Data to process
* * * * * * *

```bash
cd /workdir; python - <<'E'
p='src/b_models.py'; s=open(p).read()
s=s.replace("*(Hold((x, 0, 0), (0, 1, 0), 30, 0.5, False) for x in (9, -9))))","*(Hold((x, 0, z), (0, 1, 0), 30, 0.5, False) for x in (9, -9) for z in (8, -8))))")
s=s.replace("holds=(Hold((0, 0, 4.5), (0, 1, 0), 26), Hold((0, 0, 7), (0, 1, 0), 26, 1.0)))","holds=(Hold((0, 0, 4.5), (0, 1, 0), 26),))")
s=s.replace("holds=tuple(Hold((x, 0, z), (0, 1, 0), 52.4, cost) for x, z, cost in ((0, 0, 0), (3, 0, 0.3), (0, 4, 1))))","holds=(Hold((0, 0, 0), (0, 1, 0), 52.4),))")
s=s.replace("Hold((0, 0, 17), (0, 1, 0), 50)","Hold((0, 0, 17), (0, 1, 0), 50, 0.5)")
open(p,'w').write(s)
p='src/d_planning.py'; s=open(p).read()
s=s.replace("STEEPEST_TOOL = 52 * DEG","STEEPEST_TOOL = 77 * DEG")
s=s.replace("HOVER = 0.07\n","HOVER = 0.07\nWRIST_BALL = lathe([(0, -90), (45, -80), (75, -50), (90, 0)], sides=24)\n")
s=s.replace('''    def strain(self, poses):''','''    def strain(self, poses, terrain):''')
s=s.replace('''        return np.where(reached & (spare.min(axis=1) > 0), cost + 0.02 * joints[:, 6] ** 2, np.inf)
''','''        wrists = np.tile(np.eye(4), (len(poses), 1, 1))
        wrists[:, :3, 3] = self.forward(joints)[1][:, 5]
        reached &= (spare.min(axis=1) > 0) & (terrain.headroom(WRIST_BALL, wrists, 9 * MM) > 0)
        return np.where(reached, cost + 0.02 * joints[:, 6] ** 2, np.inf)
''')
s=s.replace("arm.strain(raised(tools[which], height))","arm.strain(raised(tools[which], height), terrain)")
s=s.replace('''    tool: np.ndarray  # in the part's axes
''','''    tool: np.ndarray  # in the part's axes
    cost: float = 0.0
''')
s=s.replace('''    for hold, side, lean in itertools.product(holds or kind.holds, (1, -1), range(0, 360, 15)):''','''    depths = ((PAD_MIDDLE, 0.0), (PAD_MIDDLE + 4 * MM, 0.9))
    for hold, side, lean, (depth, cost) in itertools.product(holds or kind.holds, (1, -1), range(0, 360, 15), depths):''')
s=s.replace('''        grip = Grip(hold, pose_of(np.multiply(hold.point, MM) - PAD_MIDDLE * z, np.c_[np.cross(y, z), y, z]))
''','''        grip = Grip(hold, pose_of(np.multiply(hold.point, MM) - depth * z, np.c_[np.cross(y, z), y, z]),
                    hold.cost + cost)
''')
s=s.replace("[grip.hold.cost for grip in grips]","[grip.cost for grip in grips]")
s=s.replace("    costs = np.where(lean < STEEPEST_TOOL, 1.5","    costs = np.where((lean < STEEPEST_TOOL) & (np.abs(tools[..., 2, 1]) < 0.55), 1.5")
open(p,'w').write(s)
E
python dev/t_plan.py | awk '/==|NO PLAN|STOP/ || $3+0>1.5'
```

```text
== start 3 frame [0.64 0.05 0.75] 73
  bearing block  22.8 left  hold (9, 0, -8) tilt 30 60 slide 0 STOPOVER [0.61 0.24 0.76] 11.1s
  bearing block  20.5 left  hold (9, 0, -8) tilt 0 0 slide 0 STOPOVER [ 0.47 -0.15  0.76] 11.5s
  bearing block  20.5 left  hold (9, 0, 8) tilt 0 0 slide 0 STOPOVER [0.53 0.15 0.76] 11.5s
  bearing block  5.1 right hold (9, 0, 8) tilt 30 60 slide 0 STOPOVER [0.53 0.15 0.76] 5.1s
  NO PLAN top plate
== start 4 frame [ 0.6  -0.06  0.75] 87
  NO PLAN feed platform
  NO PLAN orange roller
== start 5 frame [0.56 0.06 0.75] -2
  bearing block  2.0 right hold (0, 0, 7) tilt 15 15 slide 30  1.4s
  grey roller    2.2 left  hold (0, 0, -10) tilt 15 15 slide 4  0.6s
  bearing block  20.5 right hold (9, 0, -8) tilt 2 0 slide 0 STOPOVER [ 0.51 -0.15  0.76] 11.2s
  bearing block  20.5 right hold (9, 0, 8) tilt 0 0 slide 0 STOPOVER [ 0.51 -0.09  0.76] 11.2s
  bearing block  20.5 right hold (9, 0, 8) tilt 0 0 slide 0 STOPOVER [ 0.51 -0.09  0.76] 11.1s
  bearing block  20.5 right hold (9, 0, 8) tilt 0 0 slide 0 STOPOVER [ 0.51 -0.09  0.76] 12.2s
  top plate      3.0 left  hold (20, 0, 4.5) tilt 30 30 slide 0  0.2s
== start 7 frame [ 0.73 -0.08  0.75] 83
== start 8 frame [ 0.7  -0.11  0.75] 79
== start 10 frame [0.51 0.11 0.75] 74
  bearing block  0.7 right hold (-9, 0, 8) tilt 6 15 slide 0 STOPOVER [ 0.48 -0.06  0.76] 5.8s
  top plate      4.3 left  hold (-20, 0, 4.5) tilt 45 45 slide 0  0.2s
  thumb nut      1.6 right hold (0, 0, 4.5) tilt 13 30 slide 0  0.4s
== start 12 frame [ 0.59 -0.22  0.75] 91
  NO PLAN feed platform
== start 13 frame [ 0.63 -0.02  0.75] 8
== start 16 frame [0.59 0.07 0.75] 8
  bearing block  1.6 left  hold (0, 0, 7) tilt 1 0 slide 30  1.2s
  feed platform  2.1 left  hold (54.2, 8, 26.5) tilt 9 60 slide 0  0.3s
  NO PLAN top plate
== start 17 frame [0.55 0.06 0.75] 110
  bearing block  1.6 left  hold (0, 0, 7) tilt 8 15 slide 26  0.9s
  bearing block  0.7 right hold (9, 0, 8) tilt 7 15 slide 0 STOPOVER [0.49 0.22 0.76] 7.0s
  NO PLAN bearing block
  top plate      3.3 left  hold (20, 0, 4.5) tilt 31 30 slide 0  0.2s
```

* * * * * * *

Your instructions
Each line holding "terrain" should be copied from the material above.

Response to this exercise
s=s.replace('''    def strain(self, poses):''','''    def strain(self, poses, terrain):''')
        reached &= (spare.min(axis=1) > 0) & (terrain.headroom(WRIST_BALL, wrists, 9 * MM) > 0)
s=s.replace("arm.strain(raised(tools[which], height))","arm.strain(raised(tools[which], height), terrain)")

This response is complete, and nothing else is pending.